The MasterPlus software allows for per-key lighting customization, key reassignment, macro programming, and profile setup, allowing for specific settings for gaming mode or even specific games. Once programmed in the Windows environment, the keyboard remembers its settings when switched to the Mac environment.
I initially tested this keyboard on a MacBook Pro M1. MasterPlus software only works on Windows 10 and 11 machines, which can be inconvenient for Mac users. While I was able to connect the keyboard through Parallels Desktop and configure it using the software, the lack of native Mac support was a bit annoying. On the positive side, the settings I did make stuck when switched back to Mac mode.
MasterPlus software can be difficult to launch and run on some machines. In my experience, it took several attempts to get the software to run, and it would occasionally crash or freeze during use. I initially chalked this up to the fact that I’m running an ARM version of Windows on a Mac using emulation software, but after installing it on a two year old Dell XPS 13, it would not even launch. It would get as far as the startup screen, then it would freeze. I’ve checked forums and it seems other users are experiencing the same issues.
So, while I know that it does launch on Windows (since it did in emulation), I have not yet been able to launch it and run it on a Windows PC. When it did launch, a few of the gripes I have include the window size could not be changed and it defaulted to full screen and my screen is big. Also, the image representing the keyboard software was blurry. While minor (the fact it wouldn’t run is more major), if Cooler Master wants to get into the enthusiasts space, they will need to be at least on par with other keyboard vendors on the hardware and software front.
Despite these issues, many users have been able to successfully use and customize their Cooler Master keyboard using the software. It’s worth noting that the software is regularly updated, and some of these issues may be resolved in future updates.
Other competing keyboards in this class offer similar features. One example is the Ducky One 2 Mini RGB keyboard, which is also a compact keyboard with a minimalist design. The Ducky One 2 Mini RGB keyboard also offers hot-swappable switches, per-key RGB lighting customization, and macro programming. However, the Ducky One 2 Mini RGB keyboard does not come with a knob for volume and has a fixed cable.

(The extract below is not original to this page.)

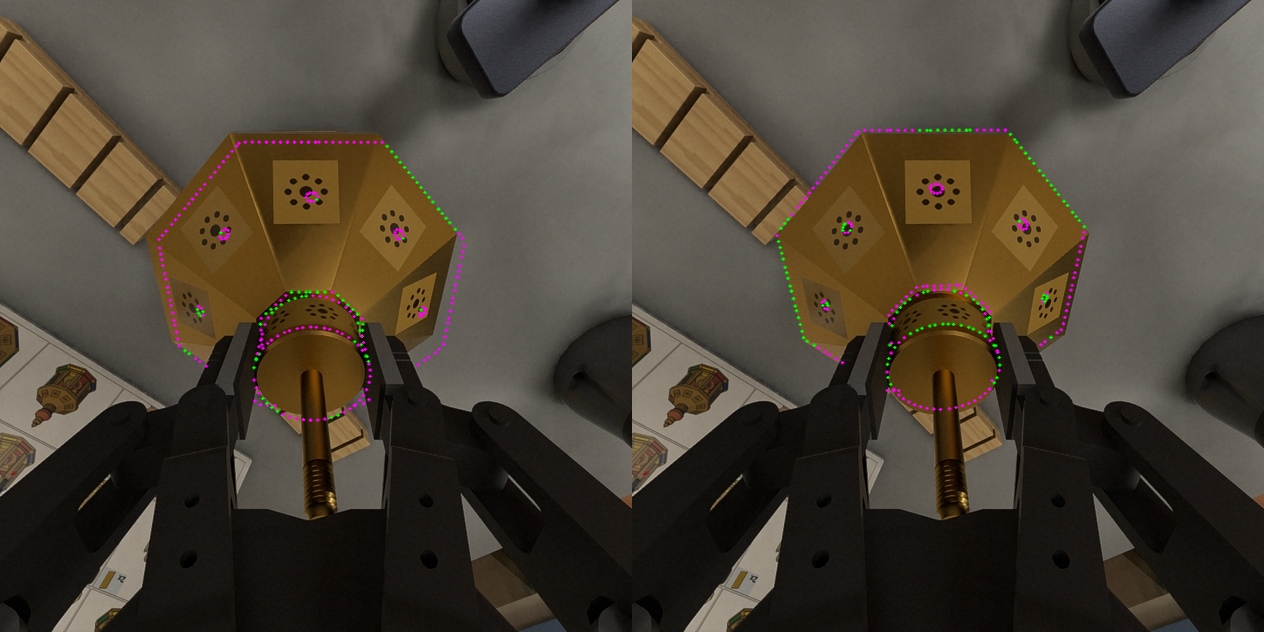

Another competing keyboard is the Razer Huntsman Mini keyboard, which is a compact keyboard with optical switches that offer faster response times. The Razer Huntsman Mini keyboard also offers per-key RGB lighting customization and macro programming, but it does not come with hot-swappable switches or a knob for volume.
Overall, while it’s not perfect, the Cooler Master CK720 keyboard is a great option for enthusiasts and gamers and others who are looking for a tactile and clicky typing experience with the added customization options of hot-swappable switches. The lack of software for the Mac despite key graphics suggesting Mac support, the buggy MasterPlus software take it down a notch, but I would still recommend this keyboard.
The Cooler Master CK720 keyboard is priced at around $135 Canadian dollars, which is about $100 US dollars. This price level puts it in line with competing units with the Ducky One 2 priced around $139, while the Razer Huntsman Mini is at $159. Check your local distributor for wholesale prices.